Demographic data, weight, height, BMI, detailed history, and thorough physical examination were obtained at enrollment. Urinalysis with microscopy was performed before the timed urine collection for GFR measurement. Complete blood count, liver function tests, renal function tests, thyroid function tests, fasting and postprandial plasma glucose, and serum alpha fetoprotein were obtained at enrollment. Complete blood count, liver function tests, urea, creatinine, and uric acid were measured using stored ethylenediaminetetraacetic acid (EDTA) plasma samples using standard techniques. CBC was obtained using Mindray BC-3200 auto hematology counter (Shenzhen Mindray Bio-Medical Electronics Co., Ltd. China). Serum albumin was measured using spectrophotometry. Liver function tests, urea, creatinine, and uric acid were measured using Dimension ES chemical auto-analyzer (Dade Behring, Marburg, Germany).

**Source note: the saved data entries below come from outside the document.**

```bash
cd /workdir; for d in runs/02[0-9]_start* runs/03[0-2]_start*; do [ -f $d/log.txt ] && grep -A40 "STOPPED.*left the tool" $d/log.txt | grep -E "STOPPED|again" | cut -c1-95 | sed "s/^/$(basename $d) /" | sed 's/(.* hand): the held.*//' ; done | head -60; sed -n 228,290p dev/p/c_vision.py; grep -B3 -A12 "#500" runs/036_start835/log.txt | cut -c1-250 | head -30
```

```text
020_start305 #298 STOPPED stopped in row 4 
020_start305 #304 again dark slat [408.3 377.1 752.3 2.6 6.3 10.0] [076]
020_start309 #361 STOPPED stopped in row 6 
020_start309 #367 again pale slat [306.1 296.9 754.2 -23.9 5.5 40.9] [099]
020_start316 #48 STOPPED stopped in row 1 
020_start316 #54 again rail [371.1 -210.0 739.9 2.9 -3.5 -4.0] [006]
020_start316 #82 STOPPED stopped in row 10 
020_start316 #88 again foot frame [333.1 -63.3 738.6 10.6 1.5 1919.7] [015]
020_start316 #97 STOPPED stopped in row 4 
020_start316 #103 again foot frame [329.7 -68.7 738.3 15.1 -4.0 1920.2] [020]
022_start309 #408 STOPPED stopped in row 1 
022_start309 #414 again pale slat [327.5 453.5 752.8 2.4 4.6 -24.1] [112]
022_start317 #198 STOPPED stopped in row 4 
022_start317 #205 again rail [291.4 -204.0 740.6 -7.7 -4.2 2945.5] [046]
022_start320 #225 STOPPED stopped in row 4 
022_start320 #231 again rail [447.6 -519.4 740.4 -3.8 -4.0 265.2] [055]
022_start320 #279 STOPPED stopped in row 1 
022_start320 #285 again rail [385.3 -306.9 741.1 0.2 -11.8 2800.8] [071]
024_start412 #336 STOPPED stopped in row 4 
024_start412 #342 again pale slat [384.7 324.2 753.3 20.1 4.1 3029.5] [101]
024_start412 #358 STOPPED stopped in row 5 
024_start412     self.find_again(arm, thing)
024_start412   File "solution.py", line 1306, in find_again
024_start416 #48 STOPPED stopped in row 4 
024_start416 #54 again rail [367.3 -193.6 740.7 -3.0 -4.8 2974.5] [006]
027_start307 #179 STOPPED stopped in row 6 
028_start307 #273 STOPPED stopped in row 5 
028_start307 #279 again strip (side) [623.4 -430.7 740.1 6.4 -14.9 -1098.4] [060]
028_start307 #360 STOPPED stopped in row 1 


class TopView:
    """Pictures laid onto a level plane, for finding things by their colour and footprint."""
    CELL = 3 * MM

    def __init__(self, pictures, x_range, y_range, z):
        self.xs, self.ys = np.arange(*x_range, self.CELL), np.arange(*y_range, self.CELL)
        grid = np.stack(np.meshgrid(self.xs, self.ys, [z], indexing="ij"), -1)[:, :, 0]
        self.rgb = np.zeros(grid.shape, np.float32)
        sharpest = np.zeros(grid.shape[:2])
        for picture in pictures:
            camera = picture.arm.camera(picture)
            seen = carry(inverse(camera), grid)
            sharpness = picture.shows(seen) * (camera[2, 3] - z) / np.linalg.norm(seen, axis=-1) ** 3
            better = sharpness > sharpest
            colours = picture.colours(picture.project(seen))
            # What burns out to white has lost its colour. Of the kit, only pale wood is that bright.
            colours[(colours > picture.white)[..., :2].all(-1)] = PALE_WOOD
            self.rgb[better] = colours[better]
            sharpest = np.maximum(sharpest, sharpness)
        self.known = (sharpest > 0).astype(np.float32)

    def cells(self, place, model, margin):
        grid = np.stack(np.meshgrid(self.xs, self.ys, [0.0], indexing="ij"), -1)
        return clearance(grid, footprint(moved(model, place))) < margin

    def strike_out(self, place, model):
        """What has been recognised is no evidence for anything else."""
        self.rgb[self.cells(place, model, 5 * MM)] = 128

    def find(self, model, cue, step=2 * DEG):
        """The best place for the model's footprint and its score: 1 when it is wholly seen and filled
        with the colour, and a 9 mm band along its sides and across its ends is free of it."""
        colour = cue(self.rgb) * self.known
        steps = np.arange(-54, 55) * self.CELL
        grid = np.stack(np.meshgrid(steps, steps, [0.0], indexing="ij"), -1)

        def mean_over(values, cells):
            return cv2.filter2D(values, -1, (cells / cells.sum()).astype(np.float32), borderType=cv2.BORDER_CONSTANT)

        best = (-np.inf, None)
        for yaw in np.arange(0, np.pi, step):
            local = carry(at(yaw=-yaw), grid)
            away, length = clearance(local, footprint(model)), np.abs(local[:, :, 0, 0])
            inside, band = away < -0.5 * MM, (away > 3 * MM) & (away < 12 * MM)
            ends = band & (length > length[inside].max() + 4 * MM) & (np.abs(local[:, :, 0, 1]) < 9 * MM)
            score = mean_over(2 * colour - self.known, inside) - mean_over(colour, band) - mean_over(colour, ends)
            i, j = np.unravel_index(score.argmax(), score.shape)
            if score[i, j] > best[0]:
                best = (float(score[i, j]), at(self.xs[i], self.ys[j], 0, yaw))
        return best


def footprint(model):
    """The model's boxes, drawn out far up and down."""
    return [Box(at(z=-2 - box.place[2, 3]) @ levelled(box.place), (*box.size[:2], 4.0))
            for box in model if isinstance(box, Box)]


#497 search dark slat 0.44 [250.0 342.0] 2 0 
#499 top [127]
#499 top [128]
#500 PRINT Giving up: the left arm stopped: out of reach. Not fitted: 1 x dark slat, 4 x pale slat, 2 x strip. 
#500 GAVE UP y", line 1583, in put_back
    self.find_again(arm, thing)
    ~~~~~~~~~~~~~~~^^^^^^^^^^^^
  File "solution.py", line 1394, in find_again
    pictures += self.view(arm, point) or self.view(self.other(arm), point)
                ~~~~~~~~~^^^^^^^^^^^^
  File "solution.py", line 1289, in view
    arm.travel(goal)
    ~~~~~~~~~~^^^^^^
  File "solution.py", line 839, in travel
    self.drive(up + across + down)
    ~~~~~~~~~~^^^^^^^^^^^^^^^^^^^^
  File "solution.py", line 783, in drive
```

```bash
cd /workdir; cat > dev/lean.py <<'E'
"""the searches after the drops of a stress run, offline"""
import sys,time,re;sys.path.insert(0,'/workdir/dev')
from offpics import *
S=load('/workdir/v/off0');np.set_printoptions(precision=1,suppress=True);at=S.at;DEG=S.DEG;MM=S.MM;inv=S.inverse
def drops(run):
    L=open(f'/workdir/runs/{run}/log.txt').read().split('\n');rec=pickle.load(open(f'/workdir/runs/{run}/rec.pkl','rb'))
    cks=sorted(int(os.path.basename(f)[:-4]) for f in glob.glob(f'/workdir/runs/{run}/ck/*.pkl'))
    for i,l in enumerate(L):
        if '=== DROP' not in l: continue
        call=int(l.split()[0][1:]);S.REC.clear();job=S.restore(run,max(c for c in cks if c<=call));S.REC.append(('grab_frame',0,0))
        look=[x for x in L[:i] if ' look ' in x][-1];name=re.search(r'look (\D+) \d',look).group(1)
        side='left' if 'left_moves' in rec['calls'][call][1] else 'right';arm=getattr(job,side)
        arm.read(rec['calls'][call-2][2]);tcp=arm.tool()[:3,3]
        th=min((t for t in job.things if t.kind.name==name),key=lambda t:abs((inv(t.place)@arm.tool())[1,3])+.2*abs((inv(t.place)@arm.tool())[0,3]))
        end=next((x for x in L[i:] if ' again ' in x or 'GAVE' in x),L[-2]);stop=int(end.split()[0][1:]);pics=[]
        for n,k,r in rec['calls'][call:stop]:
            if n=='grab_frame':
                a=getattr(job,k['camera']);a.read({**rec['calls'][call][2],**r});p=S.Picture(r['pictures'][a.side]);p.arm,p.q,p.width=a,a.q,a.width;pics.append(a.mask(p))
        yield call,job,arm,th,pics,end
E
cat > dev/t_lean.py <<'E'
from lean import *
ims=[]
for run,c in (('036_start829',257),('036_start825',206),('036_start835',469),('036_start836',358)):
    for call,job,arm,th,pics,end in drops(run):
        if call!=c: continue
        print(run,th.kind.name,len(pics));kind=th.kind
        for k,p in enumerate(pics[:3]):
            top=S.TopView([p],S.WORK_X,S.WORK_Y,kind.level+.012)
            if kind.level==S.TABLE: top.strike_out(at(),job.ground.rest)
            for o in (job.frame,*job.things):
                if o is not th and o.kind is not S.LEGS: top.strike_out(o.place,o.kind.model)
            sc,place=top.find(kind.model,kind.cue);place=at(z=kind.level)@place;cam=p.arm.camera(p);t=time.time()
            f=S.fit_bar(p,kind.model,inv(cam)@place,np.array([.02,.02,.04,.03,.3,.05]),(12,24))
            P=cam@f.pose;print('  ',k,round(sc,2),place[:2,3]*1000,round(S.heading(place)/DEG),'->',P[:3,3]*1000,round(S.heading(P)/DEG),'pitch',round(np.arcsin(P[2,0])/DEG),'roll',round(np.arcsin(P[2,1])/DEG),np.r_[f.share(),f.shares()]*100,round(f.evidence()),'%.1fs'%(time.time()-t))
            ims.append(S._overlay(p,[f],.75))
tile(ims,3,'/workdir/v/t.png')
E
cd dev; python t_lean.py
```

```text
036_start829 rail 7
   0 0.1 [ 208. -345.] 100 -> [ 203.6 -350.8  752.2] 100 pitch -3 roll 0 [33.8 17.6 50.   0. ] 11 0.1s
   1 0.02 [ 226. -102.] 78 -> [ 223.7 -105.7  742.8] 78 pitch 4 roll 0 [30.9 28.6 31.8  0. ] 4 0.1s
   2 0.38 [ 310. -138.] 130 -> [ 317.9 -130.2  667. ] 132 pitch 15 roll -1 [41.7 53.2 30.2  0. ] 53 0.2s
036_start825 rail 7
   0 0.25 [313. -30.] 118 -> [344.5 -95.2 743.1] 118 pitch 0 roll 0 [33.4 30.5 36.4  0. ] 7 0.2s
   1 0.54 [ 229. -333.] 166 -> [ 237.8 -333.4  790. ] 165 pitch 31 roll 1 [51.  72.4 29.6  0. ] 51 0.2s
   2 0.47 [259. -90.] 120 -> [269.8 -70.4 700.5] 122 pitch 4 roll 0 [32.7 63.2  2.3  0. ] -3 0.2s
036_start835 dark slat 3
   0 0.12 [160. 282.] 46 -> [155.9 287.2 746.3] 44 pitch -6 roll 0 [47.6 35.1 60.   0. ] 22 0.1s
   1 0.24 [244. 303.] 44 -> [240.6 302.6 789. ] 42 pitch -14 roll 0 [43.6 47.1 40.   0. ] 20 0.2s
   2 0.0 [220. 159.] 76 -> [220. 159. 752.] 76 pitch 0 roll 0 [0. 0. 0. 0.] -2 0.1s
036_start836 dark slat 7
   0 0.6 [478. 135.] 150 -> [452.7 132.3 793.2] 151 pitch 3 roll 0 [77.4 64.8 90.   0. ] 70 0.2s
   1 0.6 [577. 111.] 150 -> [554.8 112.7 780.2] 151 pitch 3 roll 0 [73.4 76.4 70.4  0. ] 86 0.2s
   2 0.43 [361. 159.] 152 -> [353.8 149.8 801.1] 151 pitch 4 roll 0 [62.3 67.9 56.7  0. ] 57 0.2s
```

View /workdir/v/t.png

Serological tests for hepatitis virus B and C were done. Anti-HCV antibodies by enzyme-linked immunosorbent assay (ELISA) and detectable serum HCV–RNA by polymerase chain reaction for 6 months or more were needed to confirm the diagnosis of HCV infection. Abdominal ultrasound was done for all patients.
All statistical analyses were performed with Statistical Package for the Social Science (SPSS for windows version 25.0) (SPSS Inc., Tokyo, Japan). The continuous variables were expressed as mean ± SD which compared using chi square test. Pearson’s correlation coefficient was used to estimate the correlation between each two variables. Statistical significance was defined as a probability level of p < 0.05. Bias was defined as the mean difference between measured and estimated GFR; precision was defined as the SD of the difference between measured and estimated GFR. Both precision and bias were expressed as ml/min per 1.73 m2; accuracy was defined as the proportion of values that were within 10 or 30% of the measured GFR.